Meeting Client Expectations

Being able to measure the impact of consulting has become something of a holy grail for clients and consultants alike. Clients want the reassurance that, in bringing in consultants, they have made the right decision and that their selection of a particular firm will stand up to scrutiny. Consultants want to be able to demonstrate a track record of quantifiable results to an increasingly sceptical client base. However, no two consulting projects are alike and measuring them against a single standard would be highly misleading.

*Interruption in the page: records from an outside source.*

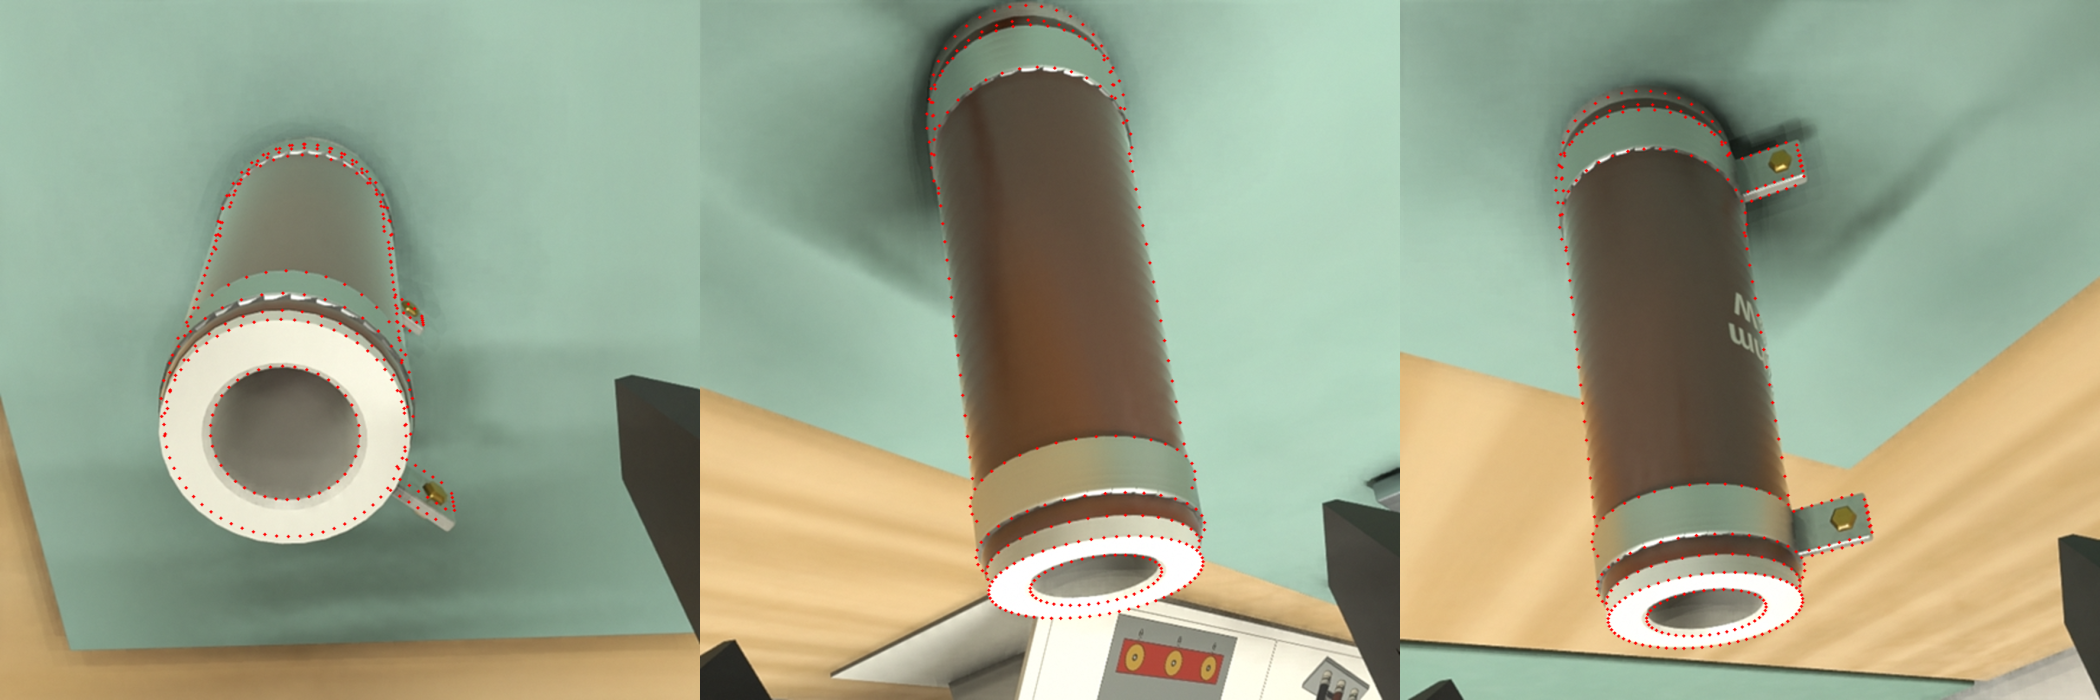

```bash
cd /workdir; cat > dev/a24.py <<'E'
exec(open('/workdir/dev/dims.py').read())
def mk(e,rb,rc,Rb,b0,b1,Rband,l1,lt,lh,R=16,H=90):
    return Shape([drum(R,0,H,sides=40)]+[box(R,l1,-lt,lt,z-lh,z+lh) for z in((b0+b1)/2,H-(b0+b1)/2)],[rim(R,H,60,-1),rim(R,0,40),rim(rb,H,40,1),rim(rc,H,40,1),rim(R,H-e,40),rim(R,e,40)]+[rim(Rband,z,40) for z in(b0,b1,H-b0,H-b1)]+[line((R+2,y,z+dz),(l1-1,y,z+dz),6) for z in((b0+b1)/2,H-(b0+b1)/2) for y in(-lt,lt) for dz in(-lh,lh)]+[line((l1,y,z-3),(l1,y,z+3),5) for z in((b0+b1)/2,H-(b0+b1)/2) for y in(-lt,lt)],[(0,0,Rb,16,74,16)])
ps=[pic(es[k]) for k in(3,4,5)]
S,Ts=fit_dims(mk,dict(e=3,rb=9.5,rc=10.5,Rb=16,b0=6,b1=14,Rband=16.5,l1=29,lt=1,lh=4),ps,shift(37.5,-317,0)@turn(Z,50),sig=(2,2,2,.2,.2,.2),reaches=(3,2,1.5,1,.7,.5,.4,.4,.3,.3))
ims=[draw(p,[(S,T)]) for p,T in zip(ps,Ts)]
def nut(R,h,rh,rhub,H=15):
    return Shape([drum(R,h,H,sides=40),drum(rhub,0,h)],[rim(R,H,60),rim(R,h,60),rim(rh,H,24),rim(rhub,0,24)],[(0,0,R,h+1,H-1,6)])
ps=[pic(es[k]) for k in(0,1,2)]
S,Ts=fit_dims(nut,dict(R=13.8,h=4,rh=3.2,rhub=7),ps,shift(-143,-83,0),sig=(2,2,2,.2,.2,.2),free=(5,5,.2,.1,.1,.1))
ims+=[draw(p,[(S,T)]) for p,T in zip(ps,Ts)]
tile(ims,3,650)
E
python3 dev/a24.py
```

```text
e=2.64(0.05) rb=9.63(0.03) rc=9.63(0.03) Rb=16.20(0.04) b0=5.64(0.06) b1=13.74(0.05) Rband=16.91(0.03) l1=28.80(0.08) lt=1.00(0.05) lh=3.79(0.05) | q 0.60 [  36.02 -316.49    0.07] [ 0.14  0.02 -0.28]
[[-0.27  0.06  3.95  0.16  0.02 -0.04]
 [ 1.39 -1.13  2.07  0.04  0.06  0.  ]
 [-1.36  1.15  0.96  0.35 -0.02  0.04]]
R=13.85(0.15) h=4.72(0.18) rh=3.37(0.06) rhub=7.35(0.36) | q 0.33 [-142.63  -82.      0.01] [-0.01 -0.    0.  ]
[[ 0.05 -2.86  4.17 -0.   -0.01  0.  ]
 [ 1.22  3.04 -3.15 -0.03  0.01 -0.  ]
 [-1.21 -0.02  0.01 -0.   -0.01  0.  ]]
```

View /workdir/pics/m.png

The MCA Awards Survey therefore asked clients to rate the extent to which the consulting firm had exceeded, met, partially met, or not met their expectations in the following categories:

  • motivational (eg improvements in staff satisfaction);

  • ability to finish a project on time;

  • greater management capability;

  • improved customer satisfaction;

  • increased productivity;

  • reduced costs;

  • changes to headcount;

  • increased revenue;

  • acquisition of new customers;

  • increased market share;

  • better share price performance.

Although clients are obviously concerned that a consulting project should be completed on time and within budget, they otherwise tend to judge the success of consulting projects in terms of ‘softer' issues such as motivational impact, customer satisfaction and management capability (see Figure 1.3). They are also more likely to be concerned about productivity and cost-reduction issues than revenue-generation ones.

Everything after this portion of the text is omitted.